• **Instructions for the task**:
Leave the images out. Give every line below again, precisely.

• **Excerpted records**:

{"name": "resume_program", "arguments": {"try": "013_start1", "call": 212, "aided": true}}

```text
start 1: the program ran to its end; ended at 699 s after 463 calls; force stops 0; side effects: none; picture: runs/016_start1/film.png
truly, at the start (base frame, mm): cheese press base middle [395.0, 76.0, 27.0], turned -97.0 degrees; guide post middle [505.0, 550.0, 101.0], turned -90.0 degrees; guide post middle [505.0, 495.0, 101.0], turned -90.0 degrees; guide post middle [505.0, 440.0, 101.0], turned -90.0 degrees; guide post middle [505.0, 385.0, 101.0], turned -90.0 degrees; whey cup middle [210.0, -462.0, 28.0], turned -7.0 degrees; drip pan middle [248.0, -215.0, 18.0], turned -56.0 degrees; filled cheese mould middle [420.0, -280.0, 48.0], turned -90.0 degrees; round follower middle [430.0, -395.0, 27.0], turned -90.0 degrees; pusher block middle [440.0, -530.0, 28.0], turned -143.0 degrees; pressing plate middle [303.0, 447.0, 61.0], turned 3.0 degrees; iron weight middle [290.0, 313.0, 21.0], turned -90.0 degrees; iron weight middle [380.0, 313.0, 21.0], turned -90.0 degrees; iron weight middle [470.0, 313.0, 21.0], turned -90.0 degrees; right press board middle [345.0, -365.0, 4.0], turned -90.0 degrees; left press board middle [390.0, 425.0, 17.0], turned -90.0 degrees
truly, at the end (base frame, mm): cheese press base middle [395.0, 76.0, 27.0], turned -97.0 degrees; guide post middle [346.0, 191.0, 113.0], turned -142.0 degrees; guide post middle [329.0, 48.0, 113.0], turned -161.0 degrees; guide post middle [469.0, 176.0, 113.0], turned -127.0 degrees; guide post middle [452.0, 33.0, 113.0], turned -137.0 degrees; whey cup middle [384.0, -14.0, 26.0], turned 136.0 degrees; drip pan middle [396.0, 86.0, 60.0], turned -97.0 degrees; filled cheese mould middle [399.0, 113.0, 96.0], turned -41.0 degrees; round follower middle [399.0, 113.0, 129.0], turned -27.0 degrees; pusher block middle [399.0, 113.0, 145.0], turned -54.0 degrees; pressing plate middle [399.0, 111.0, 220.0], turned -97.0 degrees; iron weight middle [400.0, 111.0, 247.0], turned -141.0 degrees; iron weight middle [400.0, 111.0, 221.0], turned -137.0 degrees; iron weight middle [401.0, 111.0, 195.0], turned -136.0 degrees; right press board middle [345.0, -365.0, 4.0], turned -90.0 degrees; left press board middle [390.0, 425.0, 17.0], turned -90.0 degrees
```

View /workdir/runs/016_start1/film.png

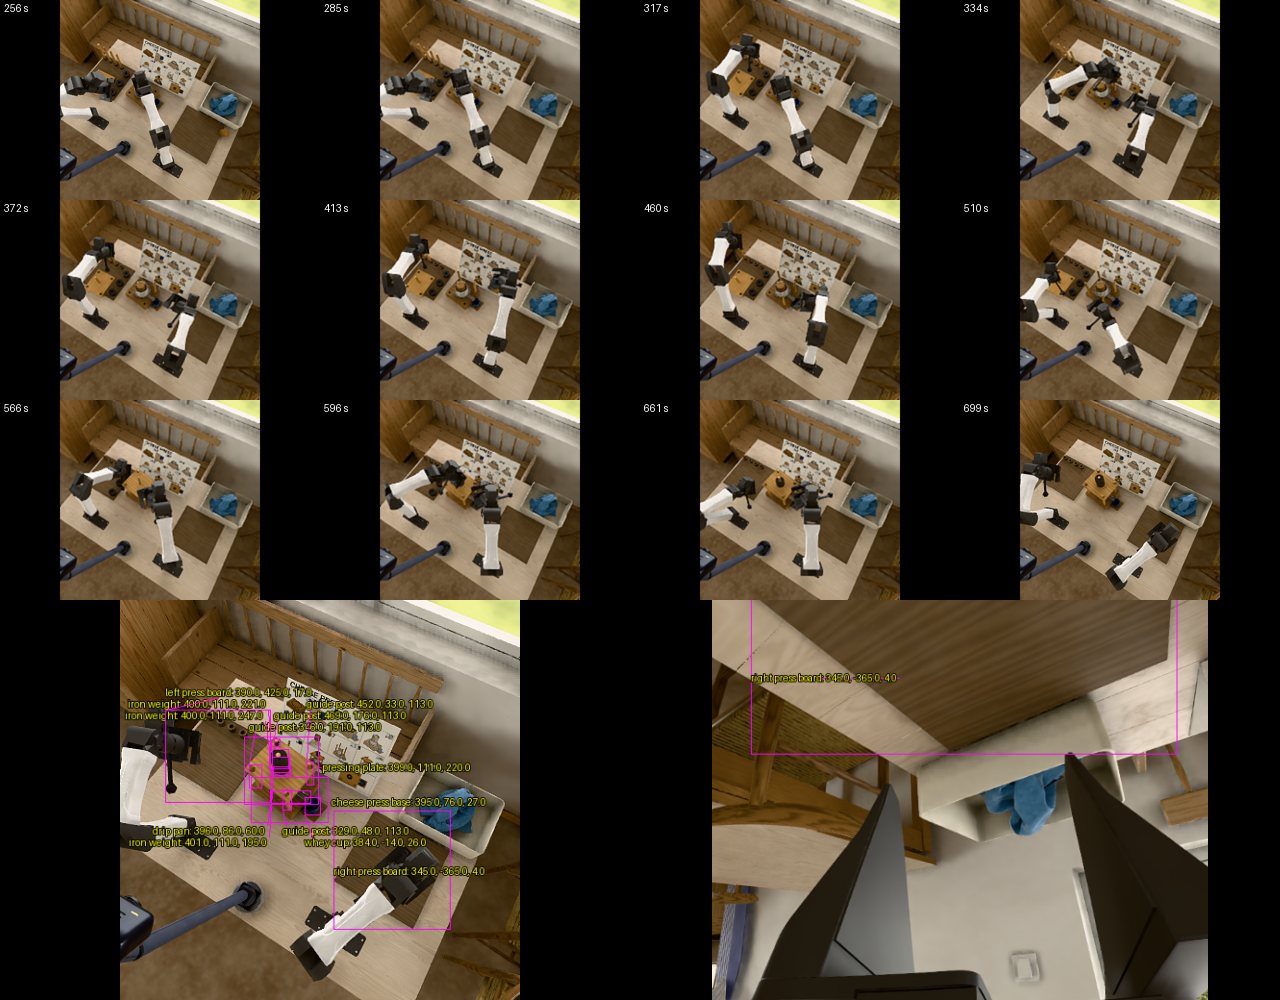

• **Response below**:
{"name": "resume_program", "arguments": {"try": "013_start1", "call": 212, "aided": true}}

```text
start 1: the program ran to its end; ended at 699 s after 463 calls; force stops 0; side effects: none; picture: runs/016_start1/film.png
truly, at the start (base frame, mm): cheese press base middle [395.0, 76.0, 27.0], turned -97.0 degrees; guide post middle [505.0, 550.0, 101.0], turned -90.0 degrees; guide post middle [505.0, 495.0, 101.0], turned -90.0 degrees; guide post middle [505.0, 440.0, 101.0], turned -90.0 degrees; guide post middle [505.0, 385.0, 101.0], turned -90.0 degrees; whey cup middle [210.0, -462.0, 28.0], turned -7.0 degrees; drip pan middle [248.0, -215.0, 18.0], turned -56.0 degrees; filled cheese mould middle [420.0, -280.0, 48.0], turned -90.0 degrees; round follower middle [430.0, -395.0, 27.0], turned -90.0 degrees; pusher block middle [440.0, -530.0, 28.0], turned -143.0 degrees; pressing plate middle [303.0, 447.0, 61.0], turned 3.0 degrees; iron weight middle [290.0, 313.0, 21.0], turned -90.0 degrees; iron weight middle [380.0, 313.0, 21.0], turned -90.0 degrees; iron weight middle [470.0, 313.0, 21.0], turned -90.0 degrees; right press board middle [345.0, -365.0, 4.0], turned -90.0 degrees; left press board middle [390.0, 425.0, 17.0], turned -90.0 degrees
truly, at the end (base frame, mm): cheese press base middle [395.0, 76.0, 27.0], turned -97.0 degrees; guide post middle [346.0, 191.0, 113.0], turned -142.0 degrees; guide post middle [329.0, 48.0, 113.0], turned -161.0 degrees; guide post middle [469.0, 176.0, 113.0], turned -127.0 degrees; guide post middle [452.0, 33.0, 113.0], turned -137.0 degrees; whey cup middle [384.0, -14.0, 26.0], turned 136.0 degrees; drip pan middle [396.0, 86.0, 60.0], turned -97.0 degrees; filled cheese mould middle [399.0, 113.0, 96.0], turned -41.0 degrees; round follower middle [399.0, 113.0, 129.0], turned -27.0 degrees; pusher block middle [399.0, 113.0, 145.0], turned -54.0 degrees; pressing plate middle [399.0, 111.0, 220.0], turned -97.0 degrees; iron weight middle [400.0, 111.0, 247.0], turned -141.0 degrees; iron weight middle [400.0, 111.0, 221.0], turned -137.0 degrees; iron weight middle [401.0, 111.0, 195.0], turned -136.0 degrees; right press board middle [345.0, -365.0, 4.0], turned -90.0 degrees; left press board middle [390.0, 425.0, 17.0], turned -90.0 degrees
```

View /workdir/runs/016_start1/film.png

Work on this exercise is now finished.